Away Team Droid Tech: Scientific Exploration of Challenging Planetary Analog Environments with a Team of Legged Robots

The interest in exploring planetary bodies for scientific investigation and in-situ resource utilization is ever-rising. Yet, many sites of interest are inaccessible to state-of-the-art planetary exploration robots because of the robots’ inability to traverse steep slopes, unstructured terrain, and loose soil.

Additionally, current single-robot approaches only allow a limited exploration speed and a single set of skills.
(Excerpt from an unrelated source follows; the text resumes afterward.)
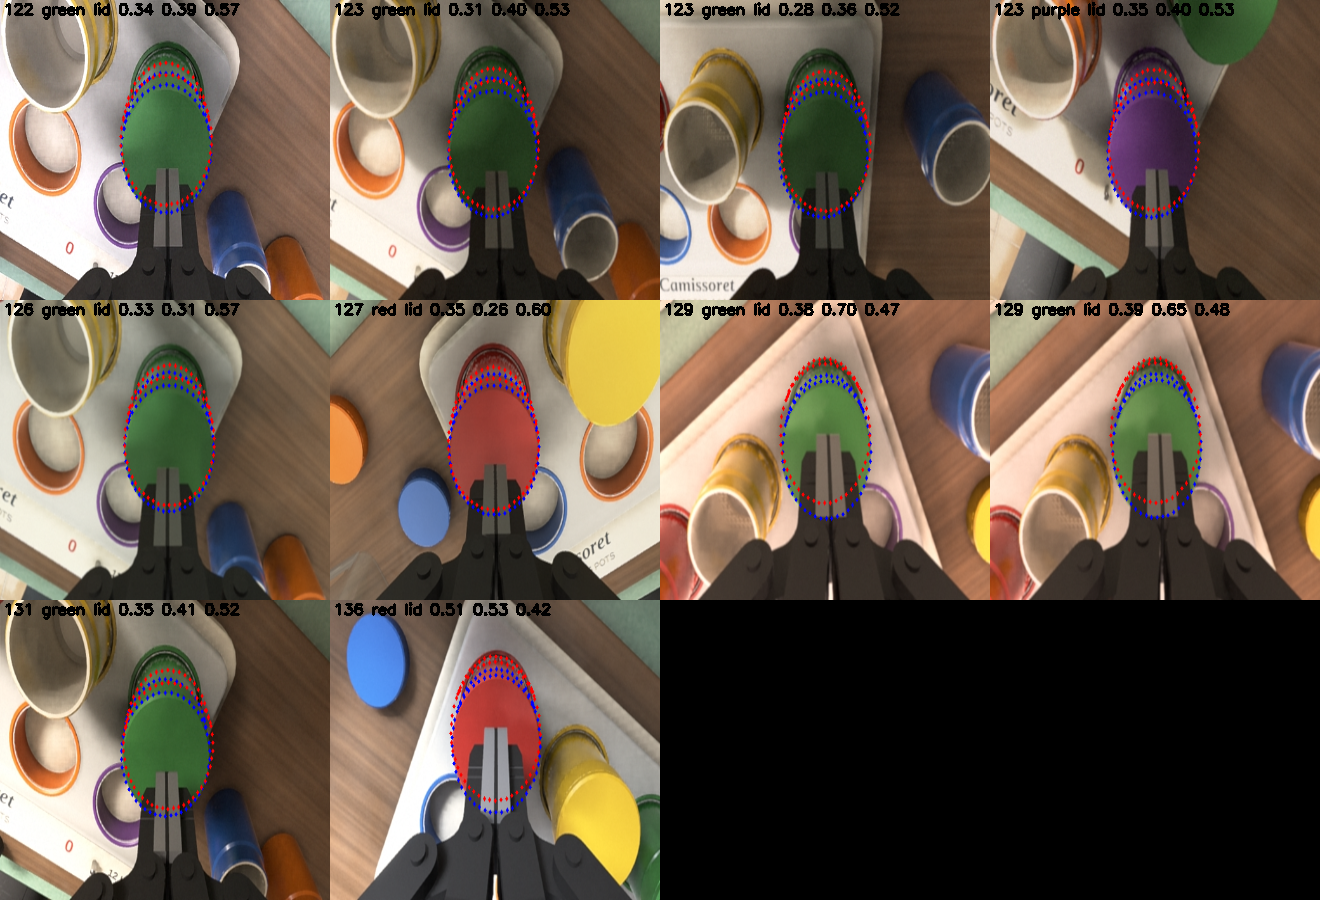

Here, we present a team of legged robots with complementary skills for exploration missions in challenging planetary analog environments. We equipped the robots with an efficient locomotion controller, a mapping pipeline for online and post-mission visualization, instance segmentation to highlight scientific targets, and scientific instruments for remote and in-situ investigation.

Furthermore, we integrated a robotic arm on one of the robots to enable high-precision measurements. Legged robots can swiftly navigate representative terrains, such as granular slopes beyond 25 degrees, loose soil, and unstructured terrain, highlighting their advantages compared to wheeled rover systems. We successfully verified the approach in analog deployments at the BeyondGravity ExoMars rover testbed, in a quarry in Switzerland, and at the Space Resources Challenge in Luxembourg.

Our results show that a team of legged robots with advanced locomotion, perception, and measurement skills, as well as task-level autonomy, can conduct successful, effective missions in a short time. Our approach enables the scientific exploration of planetary target sites that are currently out of human and robotic reach.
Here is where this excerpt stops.